I will now dwell on the core elements of the roadmap that the Bank has drawn to pave the way for a jurisdiction that fully embraces technology.

The successful shift in the operational target of monetary policy has enabled us to lay down a solid foundation for a thorough revamp of the monetary policy operational framework. We propose to roll out a new framework next year, which is being reviewed to infuse greater dynamism into the money market and set the basis for a more reliable benchmark yield curve.
As part of its new strategy, the Bank will strengthen its forward-looking monetary policy framework. The overall communication on monetary policy will be upgraded, complemented by more regular dialogue with stakeholders. These improvements will help anchor inflation expectations and enhance clarity on policy formulation and objective.

Financial players, especially banks given their prominence in the sector, have an important role to play in the transmission mechanism of monetary policy signals to the economy. At my last meeting of the Banking Committee in October 2019, I had urged bankers to ensure that market interest rates are adjusted in a timely manner to changes in the policy rate in order to ensure the effectiveness of monetary policy.

To boost the development of the FX market, the Bank is considering various measures, such as improving transparency on exchange rates, heightening efficiency on the FX market, and the adoption by the industry of the Global FX Code.

These measures would enhance dynamism in the FX market and offer greater opportunities to market operators to manage net open positions and hedge exchange rate risks. A more dynamic money market, a likely consequence of the new monetary policy operational framework, will provide considerable support to the FX market and stimulate its development.

Macroeconomic policies in the past few years have attracted FX inflows. There is, however, a need to address the numerous challenges facing the export sector given the weakening economic prospects in major exports markets. Structural reforms and measures to attract foreign direct investment in productive sectors are prerequisites to the strategy to rekindle the export sector.

Ladies and gentlemen, the country’s foreign exchange reserves have attained an all-time high of USD7.3 billion. Though the current account remains in deficit, the capital and financial accounts of the balance of payments have steadily generated positive FX inflows which have helped to finance this deficit.  The one-year level of import cover is a solid insulation against adverse external shocks.

As you all know, the management of the central bank’s balance sheet has wide-ranging macro-economic implications. The balance sheet comprises mainly FX reserves and monetary policy instruments. A strong and sustainable balance sheet position ensures that the Bank can fulfil its policy goals effectively.
In the light of the low yield global environment and the high costs inherent to conducting monetary operations, the Bank has recently received technical advice for an optimisation of its balance sheet management. Further, the Bank intends to increase transparency in the conduct of its operations through additional disclosures in its financial statements.

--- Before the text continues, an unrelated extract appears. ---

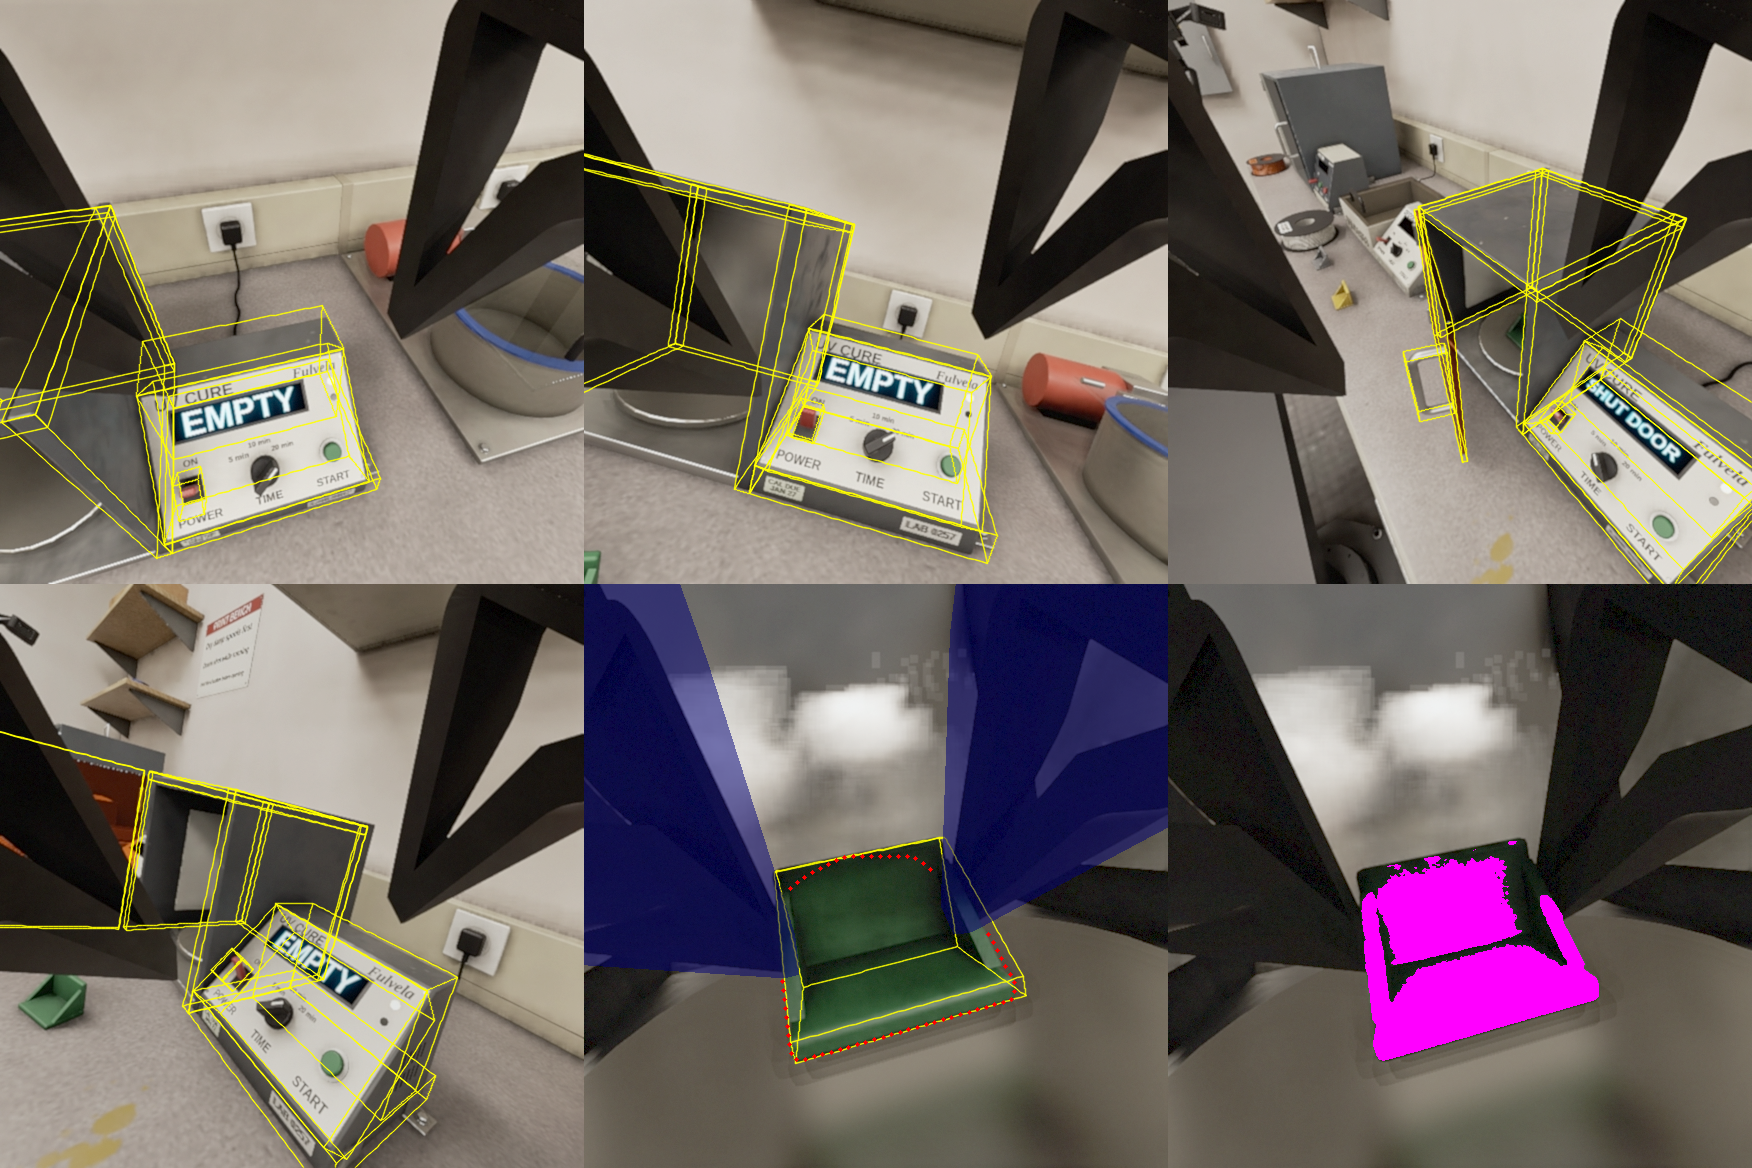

Ladies and gentlemen, the protection and consolidation of our financial industry’s ecosystem is a priority. We have strengthened the legal and regulatory frameworks through the issuance of new guidelines and enhancement of existing ones and the enactment of several key pieces of legislation.  These pave the way for innovations in payment systems and the protection of consumers of financial products and services. [ The main ones are the National Payment Systems Act 2018, the Ombudsperson for Financial Services Act 2018, and the Mauritius Deposit Insurance Scheme Act 2019.]
The Bank is also finalising the revision of the Bank of Mauritius Act 2004 and the Banking Act 2004. These revised enactments will modernise the central banking legal framework in sync with international as well as domestic developments. The upgrading of the banking laws and revisions of the regulations will help keep pace with the progress in this industry and fast evolving financial ecosystem. Cloud technology, artificial intelligence, cyber-security, Fintech, RegTech and SupTech are intricately linked to banking and cannot be overlooked.
The crisis management and resolution framework, also embedded in the revised legislation, will ensure a reliable safety net for customers in the event of a banking crisis. The deposit insurance scheme and the centralised KYC will be rolled out in the near future.

In the pursuit of financial stability, the Bank regularly assesses the soundness of the financial system and publishes a Financial Stability Report twice a year. Regular stress tests are carried out to gauge whether it can safely withstand a variety of extreme but plausible macroeconomic shocks.

The Bank is moving to a full-fledged risk-based supervisory framework. Concurrently, the Bank has completed the enhancement of its risk-based supervisory framework for Anti Money Laundering and Combatting the Financing of Terrorism (AML/CFT).  Alongside this process, the Bank is working on an outreach programme for the banking sector jointly with the Mauritius Bankers Association Limited and has also enhanced its interactions with other licensees.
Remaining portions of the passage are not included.